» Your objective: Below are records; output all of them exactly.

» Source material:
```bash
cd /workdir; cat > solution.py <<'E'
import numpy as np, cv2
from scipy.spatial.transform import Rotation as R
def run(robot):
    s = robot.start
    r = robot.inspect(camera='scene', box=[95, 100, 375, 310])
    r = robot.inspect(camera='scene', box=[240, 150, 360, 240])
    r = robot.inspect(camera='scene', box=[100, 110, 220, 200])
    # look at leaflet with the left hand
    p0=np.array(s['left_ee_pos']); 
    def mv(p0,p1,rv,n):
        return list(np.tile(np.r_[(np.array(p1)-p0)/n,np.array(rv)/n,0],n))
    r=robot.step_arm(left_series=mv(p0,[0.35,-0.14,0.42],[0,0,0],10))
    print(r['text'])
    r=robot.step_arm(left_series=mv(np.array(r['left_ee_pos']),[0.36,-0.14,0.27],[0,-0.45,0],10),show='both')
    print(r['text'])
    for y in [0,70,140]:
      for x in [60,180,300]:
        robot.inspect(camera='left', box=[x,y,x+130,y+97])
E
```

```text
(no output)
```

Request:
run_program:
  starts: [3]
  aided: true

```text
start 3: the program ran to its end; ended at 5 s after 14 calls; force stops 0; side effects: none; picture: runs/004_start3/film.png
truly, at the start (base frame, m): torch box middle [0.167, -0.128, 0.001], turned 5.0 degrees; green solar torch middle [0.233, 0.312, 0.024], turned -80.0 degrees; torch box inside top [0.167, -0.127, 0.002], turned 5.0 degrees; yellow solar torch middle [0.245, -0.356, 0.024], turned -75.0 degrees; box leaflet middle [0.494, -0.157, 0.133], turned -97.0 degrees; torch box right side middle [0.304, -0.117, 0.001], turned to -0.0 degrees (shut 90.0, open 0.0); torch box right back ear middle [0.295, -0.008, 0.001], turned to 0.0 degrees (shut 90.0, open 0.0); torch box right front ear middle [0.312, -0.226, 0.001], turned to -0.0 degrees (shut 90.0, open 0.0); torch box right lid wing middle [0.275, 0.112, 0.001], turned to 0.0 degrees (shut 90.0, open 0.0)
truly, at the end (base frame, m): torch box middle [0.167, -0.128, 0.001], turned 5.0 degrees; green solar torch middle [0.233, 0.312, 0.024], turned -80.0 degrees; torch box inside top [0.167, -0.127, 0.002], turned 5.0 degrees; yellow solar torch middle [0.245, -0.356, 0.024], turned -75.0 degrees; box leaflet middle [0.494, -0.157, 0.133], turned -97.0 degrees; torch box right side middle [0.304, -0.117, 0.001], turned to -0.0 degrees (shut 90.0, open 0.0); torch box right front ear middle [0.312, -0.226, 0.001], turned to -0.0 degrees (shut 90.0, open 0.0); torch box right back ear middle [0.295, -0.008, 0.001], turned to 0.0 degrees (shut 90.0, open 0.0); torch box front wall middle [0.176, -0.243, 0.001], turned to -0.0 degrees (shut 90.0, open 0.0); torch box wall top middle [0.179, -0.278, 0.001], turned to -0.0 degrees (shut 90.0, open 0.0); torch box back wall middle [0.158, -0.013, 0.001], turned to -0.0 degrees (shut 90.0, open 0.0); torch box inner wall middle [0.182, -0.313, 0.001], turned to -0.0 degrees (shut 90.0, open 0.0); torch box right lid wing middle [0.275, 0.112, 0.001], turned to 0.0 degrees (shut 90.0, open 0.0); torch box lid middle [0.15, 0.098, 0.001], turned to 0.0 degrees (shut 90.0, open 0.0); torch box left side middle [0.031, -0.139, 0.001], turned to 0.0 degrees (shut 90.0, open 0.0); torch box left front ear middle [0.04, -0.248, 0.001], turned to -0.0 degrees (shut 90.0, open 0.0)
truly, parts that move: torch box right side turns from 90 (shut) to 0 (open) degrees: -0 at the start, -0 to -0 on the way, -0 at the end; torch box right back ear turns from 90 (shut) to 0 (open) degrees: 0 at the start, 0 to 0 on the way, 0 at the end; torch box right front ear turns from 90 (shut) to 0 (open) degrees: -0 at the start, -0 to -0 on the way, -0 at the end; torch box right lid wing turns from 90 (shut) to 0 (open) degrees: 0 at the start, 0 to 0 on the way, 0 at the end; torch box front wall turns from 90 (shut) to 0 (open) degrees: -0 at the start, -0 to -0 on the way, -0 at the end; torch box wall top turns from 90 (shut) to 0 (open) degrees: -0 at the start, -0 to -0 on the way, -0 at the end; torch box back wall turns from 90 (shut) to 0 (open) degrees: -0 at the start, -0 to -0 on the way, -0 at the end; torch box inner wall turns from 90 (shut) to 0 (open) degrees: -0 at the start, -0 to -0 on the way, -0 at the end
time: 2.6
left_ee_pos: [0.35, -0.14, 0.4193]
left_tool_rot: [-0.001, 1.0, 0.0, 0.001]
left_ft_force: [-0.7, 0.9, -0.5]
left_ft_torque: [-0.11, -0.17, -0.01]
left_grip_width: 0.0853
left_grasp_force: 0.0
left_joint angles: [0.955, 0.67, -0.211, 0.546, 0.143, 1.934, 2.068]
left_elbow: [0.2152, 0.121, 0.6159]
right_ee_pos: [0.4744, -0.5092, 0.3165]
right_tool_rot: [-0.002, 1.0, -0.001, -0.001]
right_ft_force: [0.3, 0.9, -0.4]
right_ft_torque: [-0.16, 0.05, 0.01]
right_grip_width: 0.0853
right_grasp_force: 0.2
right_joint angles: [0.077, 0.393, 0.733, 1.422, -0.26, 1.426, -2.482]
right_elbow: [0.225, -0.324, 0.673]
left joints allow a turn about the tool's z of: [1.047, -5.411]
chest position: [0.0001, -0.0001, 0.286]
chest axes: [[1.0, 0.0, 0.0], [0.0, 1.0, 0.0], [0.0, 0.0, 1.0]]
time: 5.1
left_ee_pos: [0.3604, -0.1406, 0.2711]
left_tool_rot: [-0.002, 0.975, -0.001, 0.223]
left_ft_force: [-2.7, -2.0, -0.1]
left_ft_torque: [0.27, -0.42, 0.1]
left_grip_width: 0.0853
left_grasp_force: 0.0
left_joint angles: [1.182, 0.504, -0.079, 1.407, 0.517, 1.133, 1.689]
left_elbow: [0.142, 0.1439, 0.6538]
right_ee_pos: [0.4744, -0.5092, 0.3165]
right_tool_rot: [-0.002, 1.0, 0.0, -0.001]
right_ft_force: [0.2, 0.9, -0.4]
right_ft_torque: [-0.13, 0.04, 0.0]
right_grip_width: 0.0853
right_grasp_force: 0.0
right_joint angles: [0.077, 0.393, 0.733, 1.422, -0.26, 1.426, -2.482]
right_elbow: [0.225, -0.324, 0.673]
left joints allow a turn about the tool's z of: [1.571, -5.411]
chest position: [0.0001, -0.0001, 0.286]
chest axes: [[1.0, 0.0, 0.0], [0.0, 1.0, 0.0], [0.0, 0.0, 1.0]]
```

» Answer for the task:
```bash
cd /workdir; cat > solution.py <<'E'
import numpy as np, cv2
from scipy.spatial.transform import Rotation as R
def run(robot):
    s = robot.start
    r = robot.inspect(camera='scene', box=[95, 100, 375, 310])
    r = robot.inspect(camera='scene', box=[240, 150, 360, 240])
    r = robot.inspect(camera='scene', box=[100, 110, 220, 200])
    # look at leaflet with the left hand
    p0=np.array(s['left_ee_pos']); 
    def mv(p0,p1,rv,n):
        return list(np.tile(np.r_[(np.array(p1)-p0)/n,np.array(rv)/n,0],n))
    r=robot.step_arm(left_series=mv(p0,[0.35,-0.14,0.42],[0,0,0],10))
    print(r['text'])
    r=robot.step_arm(left_series=mv(np.array(r['left_ee_pos']),[0.36,-0.14,0.27],[0,-0.45,0],10),show='both')
    print(r['text'])
    for y in [0,70,140]:
      for x in [60,180,300]:
        robot.inspect(camera='left', box=[x,y,x+130,y+97])
E
```

```text
(no output)
```

Request:
run_program:
  starts: [3]
  aided: true

```text
start 3: the program ran to its end; ended at 5 s after 14 calls; force stops 0; side effects: none; picture: runs/004_start3/film.png
truly, at the start (base frame, m): torch box middle [0.167, -0.128, 0.001], turned 5.0 degrees; green solar torch middle [0.233, 0.312, 0.024], turned -80.0 degrees; torch box inside top [0.167, -0.127, 0.002], turned 5.0 degrees; yellow solar torch middle [0.245, -0.356, 0.024], turned -75.0 degrees; box leaflet middle [0.494, -0.157, 0.133], turned -97.0 degrees; torch box right side middle [0.304, -0.117, 0.001], turned to -0.0 degrees (shut 90.0, open 0.0); torch box right back ear middle [0.295, -0.008, 0.001], turned to 0.0 degrees (shut 90.0, open 0.0); torch box right front ear middle [0.312, -0.226, 0.001], turned to -0.0 degrees (shut 90.0, open 0.0); torch box right lid wing middle [0.275, 0.112, 0.001], turned to 0.0 degrees (shut 90.0, open 0.0)
truly, at the end (base frame, m): torch box middle [0.167, -0.128, 0.001], turned 5.0 degrees; green solar torch middle [0.233, 0.312, 0.024], turned -80.0 degrees; torch box inside top [0.167, -0.127, 0.002], turned 5.0 degrees; yellow solar torch middle [0.245, -0.356, 0.024], turned -75.0 degrees; box leaflet middle [0.494, -0.157, 0.133], turned -97.0 degrees; torch box right side middle [0.304, -0.117, 0.001], turned to -0.0 degrees (shut 90.0, open 0.0); torch box right front ear middle [0.312, -0.226, 0.001], turned to -0.0 degrees (shut 90.0, open 0.0); torch box right back ear middle [0.295, -0.008, 0.001], turned to 0.0 degrees (shut 90.0, open 0.0); torch box front wall middle [0.176, -0.243, 0.001], turned to -0.0 degrees (shut 90.0, open 0.0); torch box wall top middle [0.179, -0.278, 0.001], turned to -0.0 degrees (shut 90.0, open 0.0); torch box back wall middle [0.158, -0.013, 0.001], turned to -0.0 degrees (shut 90.0, open 0.0); torch box inner wall middle [0.182, -0.313, 0.001], turned to -0.0 degrees (shut 90.0, open 0.0); torch box right lid wing middle [0.275, 0.112, 0.001], turned to 0.0 degrees (shut 90.0, open 0.0); torch box lid middle [0.15, 0.098, 0.001], turned to 0.0 degrees (shut 90.0, open 0.0); torch box left side middle [0.031, -0.139, 0.001], turned to 0.0 degrees (shut 90.0, open 0.0); torch box left front ear middle [0.04, -0.248, 0.001], turned to -0.0 degrees (shut 90.0, open 0.0)
truly, parts that move: torch box right side turns from 90 (shut) to 0 (open) degrees: -0 at the start, -0 to -0 on the way, -0 at the end; torch box right back ear turns from 90 (shut) to 0 (open) degrees: 0 at the start, 0 to 0 on the way, 0 at the end; torch box right front ear turns from 90 (shut) to 0 (open) degrees: -0 at the start, -0 to -0 on the way, -0 at the end; torch box right lid wing turns from 90 (shut) to 0 (open) degrees: 0 at the start, 0 to 0 on the way, 0 at the end; torch box front wall turns from 90 (shut) to 0 (open) degrees: -0 at the start, -0 to -0 on the way, -0 at the end; torch box wall top turns from 90 (shut) to 0 (open) degrees: -0 at the start, -0 to -0 on the way, -0 at the end; torch box back wall turns from 90 (shut) to 0 (open) degrees: -0 at the start, -0 to -0 on the way, -0 at the end; torch box inner wall turns from 90 (shut) to 0 (open) degrees: -0 at the start, -0 to -0 on the way, -0 at the end
time: 2.6
left_ee_pos: [0.35, -0.14, 0.4193]
left_tool_rot: [-0.001, 1.0, 0.0, 0.001]
left_ft_force: [-0.7, 0.9, -0.5]
left_ft_torque: [-0.11, -0.17, -0.01]
left_grip_width: 0.0853
left_grasp_force: 0.0
left_joint angles: [0.955, 0.67, -0.211, 0.546, 0.143, 1.934, 2.068]
left_elbow: [0.2152, 0.121, 0.6159]
right_ee_pos: [0.4744, -0.5092, 0.3165]
right_tool_rot: [-0.002, 1.0, -0.001, -0.001]
right_ft_force: [0.3, 0.9, -0.4]
right_ft_torque: [-0.16, 0.05, 0.01]
right_grip_width: 0.0853
right_grasp_force: 0.2
right_joint angles: [0.077, 0.393, 0.733, 1.422, -0.26, 1.426, -2.482]
right_elbow: [0.225, -0.324, 0.673]
left joints allow a turn about the tool's z of: [1.047, -5.411]
chest position: [0.0001, -0.0001, 0.286]
chest axes: [[1.0, 0.0, 0.0], [0.0, 1.0, 0.0], [0.0, 0.0, 1.0]]
time: 5.1
left_ee_pos: [0.3604, -0.1406, 0.2711]
left_tool_rot: [-0.002, 0.975, -0.001, 0.223]
left_ft_force: [-2.7, -2.0, -0.1]
left_ft_torque: [0.27, -0.42, 0.1]
left_grip_width: 0.0853
left_grasp_force: 0.0
left_joint angles: [1.182, 0.504, -0.079, 1.407, 0.517, 1.133, 1.689]
left_elbow: [0.142, 0.1439, 0.6538]
right_ee_pos: [0.4744, -0.5092, 0.3165]
right_tool_rot: [-0.002, 1.0, 0.0, -0.001]
right_ft_force: [0.2, 0.9, -0.4]
right_ft_torque: [-0.13, 0.04, 0.0]
right_grip_width: 0.0853
right_grasp_force: 0.0
right_joint angles: [0.077, 0.393, 0.733, 1.422, -0.26, 1.426, -2.482]
right_elbow: [0.225, -0.324, 0.673]
left joints allow a turn about the tool's z of: [1.571, -5.411]
chest position: [0.0001, -0.0001, 0.286]
chest axes: [[1.0, 0.0, 0.0], [0.0, 1.0, 0.0], [0.0, 0.0, 1.0]]
```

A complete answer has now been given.